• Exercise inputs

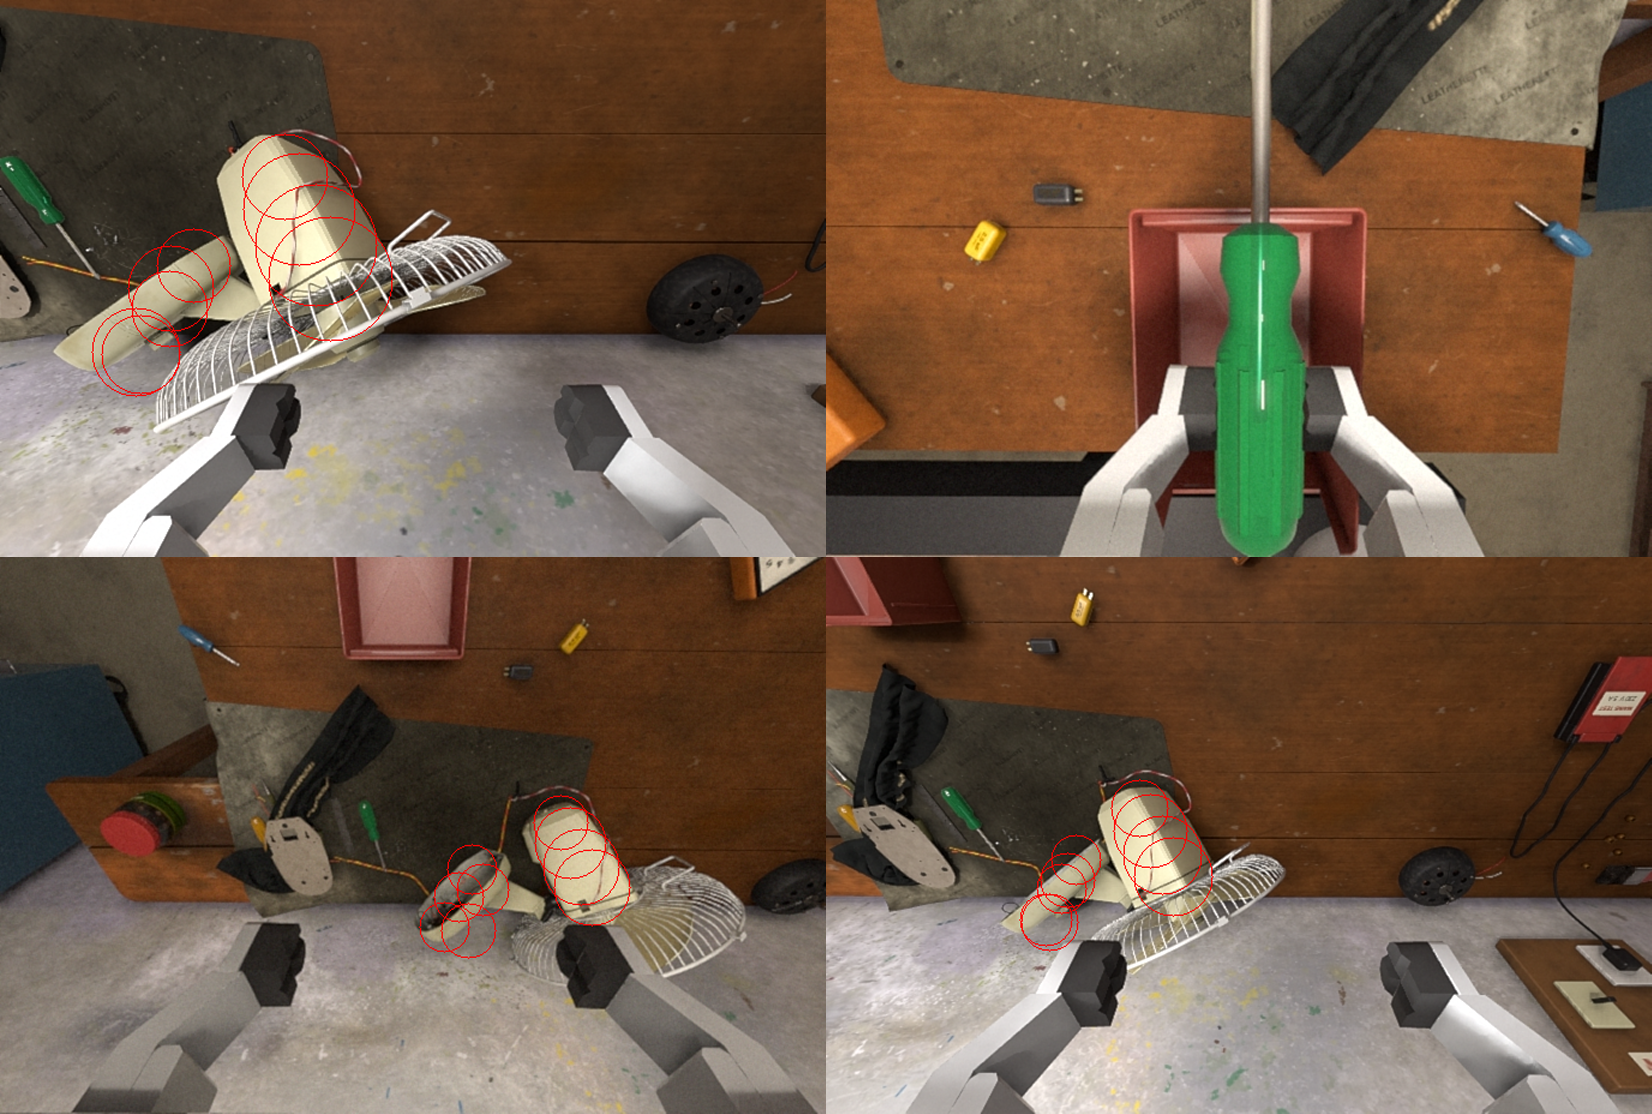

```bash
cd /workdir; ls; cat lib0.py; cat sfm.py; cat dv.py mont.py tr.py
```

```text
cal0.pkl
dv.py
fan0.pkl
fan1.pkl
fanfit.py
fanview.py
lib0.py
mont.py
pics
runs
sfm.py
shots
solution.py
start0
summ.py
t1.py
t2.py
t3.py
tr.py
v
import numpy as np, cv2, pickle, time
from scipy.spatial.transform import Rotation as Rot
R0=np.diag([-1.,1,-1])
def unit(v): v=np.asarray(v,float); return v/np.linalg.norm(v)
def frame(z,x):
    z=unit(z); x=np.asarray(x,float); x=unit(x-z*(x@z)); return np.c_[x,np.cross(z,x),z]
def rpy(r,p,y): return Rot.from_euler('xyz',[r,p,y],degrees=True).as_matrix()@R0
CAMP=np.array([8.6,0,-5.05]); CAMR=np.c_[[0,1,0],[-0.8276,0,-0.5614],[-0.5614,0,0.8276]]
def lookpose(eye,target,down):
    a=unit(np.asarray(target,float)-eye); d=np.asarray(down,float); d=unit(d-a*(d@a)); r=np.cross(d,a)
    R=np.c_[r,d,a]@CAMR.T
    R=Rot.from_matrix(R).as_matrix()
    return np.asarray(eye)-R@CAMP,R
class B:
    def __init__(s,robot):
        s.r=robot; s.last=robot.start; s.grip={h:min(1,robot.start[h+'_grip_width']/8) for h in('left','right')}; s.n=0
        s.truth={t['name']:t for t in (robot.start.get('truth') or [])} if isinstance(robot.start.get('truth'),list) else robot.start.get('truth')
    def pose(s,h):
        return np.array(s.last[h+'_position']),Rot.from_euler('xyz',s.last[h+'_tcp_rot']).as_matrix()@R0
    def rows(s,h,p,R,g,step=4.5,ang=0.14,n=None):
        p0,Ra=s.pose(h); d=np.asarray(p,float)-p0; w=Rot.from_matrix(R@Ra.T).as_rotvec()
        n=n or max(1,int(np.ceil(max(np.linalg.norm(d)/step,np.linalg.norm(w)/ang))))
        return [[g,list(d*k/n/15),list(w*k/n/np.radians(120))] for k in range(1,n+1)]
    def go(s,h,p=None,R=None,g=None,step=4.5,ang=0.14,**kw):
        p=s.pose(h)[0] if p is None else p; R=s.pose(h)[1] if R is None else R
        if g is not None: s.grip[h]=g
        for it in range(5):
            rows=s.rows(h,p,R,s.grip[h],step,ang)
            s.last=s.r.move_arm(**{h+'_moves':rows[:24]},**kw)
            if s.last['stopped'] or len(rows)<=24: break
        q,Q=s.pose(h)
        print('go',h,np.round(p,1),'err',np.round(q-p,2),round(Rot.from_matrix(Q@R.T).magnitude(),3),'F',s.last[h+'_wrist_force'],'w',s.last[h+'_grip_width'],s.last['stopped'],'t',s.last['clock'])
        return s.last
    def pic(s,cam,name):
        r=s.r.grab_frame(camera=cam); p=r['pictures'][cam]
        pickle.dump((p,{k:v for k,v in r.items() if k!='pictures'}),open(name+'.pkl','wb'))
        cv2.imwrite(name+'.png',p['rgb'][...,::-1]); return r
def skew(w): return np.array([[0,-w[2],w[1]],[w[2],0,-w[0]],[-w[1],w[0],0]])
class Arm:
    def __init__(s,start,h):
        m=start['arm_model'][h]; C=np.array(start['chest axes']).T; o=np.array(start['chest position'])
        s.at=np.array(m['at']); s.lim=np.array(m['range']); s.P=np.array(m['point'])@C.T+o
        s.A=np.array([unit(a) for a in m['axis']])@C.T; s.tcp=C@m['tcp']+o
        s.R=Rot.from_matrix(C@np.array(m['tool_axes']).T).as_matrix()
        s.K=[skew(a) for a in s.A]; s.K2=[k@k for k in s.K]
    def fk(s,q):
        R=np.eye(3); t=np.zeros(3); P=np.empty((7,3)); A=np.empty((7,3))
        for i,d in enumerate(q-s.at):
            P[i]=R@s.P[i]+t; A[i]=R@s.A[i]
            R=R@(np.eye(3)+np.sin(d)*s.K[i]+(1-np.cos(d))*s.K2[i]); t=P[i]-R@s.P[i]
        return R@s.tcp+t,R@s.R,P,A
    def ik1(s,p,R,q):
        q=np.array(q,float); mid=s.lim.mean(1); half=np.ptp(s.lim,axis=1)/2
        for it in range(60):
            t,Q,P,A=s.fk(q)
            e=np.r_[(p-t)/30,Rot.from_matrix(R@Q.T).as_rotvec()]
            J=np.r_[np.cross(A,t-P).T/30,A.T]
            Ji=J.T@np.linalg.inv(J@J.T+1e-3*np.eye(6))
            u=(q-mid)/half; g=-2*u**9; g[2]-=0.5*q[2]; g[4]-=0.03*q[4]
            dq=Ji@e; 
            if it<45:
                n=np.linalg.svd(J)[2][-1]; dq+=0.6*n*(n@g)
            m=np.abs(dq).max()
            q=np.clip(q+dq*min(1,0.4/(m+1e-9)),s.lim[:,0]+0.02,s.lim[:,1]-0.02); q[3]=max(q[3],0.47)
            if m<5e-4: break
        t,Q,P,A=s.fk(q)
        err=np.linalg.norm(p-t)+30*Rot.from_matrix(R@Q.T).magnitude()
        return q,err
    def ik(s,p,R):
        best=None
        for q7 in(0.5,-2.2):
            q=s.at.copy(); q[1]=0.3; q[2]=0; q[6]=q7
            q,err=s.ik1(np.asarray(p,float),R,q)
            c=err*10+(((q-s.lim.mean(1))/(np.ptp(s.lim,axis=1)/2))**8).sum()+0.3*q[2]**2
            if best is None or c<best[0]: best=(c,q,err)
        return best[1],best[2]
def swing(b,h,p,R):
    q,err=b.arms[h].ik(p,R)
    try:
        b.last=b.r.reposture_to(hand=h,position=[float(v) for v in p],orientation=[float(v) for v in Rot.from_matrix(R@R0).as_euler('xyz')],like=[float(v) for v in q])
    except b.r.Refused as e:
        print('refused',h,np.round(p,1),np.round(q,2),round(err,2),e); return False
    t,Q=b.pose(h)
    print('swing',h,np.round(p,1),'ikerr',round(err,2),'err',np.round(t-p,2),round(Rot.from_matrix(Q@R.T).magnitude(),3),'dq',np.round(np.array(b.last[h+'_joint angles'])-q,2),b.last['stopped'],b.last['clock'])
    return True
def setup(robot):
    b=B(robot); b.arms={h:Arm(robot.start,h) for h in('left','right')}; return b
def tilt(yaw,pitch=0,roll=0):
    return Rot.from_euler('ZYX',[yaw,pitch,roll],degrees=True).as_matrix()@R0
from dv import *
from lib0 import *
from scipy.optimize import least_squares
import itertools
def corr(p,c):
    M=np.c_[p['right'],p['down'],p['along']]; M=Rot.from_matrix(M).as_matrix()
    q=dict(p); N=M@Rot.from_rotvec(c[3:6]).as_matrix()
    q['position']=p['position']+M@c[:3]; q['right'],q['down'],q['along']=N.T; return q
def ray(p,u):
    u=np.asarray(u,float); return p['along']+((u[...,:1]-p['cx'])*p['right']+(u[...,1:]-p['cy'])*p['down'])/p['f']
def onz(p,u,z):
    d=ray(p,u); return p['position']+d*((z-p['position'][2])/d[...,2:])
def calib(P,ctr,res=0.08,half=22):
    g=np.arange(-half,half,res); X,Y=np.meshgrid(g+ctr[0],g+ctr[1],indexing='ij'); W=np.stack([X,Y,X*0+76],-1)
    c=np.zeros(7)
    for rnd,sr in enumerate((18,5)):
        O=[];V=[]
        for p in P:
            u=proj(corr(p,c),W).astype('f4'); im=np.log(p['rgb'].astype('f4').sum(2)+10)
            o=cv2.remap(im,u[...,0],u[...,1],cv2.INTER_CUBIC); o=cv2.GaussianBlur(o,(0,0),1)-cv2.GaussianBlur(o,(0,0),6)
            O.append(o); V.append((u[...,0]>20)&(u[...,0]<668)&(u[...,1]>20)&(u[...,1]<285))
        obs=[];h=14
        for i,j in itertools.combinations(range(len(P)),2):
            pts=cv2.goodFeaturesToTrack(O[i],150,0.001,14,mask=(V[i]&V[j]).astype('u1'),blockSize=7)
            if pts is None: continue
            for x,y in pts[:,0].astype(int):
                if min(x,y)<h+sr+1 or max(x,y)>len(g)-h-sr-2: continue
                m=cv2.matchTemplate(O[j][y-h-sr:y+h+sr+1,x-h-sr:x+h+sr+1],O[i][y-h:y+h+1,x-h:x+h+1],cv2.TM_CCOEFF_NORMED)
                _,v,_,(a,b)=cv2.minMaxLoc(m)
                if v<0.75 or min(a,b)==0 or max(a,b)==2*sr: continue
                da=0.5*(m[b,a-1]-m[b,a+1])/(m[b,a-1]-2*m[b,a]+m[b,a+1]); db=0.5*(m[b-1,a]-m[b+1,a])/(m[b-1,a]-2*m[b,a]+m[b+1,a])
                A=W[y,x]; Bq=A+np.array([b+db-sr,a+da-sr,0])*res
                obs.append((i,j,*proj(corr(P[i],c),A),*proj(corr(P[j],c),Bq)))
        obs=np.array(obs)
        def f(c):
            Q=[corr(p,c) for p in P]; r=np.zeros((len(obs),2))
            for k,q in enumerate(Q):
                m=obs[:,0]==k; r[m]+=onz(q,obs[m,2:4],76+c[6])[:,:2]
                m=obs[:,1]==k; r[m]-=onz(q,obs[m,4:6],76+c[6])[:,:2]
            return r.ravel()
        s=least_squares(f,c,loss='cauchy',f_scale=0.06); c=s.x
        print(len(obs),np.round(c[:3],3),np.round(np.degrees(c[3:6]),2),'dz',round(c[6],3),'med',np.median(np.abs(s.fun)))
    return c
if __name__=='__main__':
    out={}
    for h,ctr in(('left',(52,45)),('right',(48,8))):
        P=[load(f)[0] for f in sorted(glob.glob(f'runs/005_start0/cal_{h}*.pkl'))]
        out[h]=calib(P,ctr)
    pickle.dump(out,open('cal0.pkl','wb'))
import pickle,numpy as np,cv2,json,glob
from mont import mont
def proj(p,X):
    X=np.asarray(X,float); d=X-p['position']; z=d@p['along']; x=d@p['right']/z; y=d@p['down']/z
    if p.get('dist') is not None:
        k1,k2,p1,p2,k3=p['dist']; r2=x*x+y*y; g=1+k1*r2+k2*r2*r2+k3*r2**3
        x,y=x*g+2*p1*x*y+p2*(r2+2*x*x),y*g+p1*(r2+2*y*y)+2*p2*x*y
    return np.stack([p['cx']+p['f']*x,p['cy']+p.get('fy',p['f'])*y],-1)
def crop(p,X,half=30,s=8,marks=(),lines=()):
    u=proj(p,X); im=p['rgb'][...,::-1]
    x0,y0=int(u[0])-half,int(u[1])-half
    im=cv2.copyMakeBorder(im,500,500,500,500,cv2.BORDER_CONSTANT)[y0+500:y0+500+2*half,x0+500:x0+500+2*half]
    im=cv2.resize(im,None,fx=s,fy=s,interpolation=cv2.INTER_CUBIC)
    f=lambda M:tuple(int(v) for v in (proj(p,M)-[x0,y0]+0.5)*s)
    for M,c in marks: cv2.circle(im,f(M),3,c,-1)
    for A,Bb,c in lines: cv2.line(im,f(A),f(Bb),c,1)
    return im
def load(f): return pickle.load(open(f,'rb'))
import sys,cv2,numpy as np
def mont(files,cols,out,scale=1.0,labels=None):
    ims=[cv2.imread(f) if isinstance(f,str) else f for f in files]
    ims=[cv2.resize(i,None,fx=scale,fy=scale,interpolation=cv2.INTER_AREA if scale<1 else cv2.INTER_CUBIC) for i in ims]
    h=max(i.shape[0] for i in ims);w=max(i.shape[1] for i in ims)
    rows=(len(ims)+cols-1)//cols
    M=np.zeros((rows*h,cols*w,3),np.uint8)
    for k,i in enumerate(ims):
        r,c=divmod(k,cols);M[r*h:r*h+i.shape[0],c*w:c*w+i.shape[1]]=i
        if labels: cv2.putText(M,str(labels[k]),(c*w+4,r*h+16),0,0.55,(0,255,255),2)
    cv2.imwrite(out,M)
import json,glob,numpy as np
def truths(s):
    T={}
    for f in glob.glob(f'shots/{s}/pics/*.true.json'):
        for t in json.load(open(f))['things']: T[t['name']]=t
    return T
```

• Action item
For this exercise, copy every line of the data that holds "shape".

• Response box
    h=max(i.shape[0] for i in ims);w=max(i.shape[1] for i in ims)
        r,c=divmod(k,cols);M[r*h:r*h+i.shape[0],c*w:c*w+i.shape[1]]=i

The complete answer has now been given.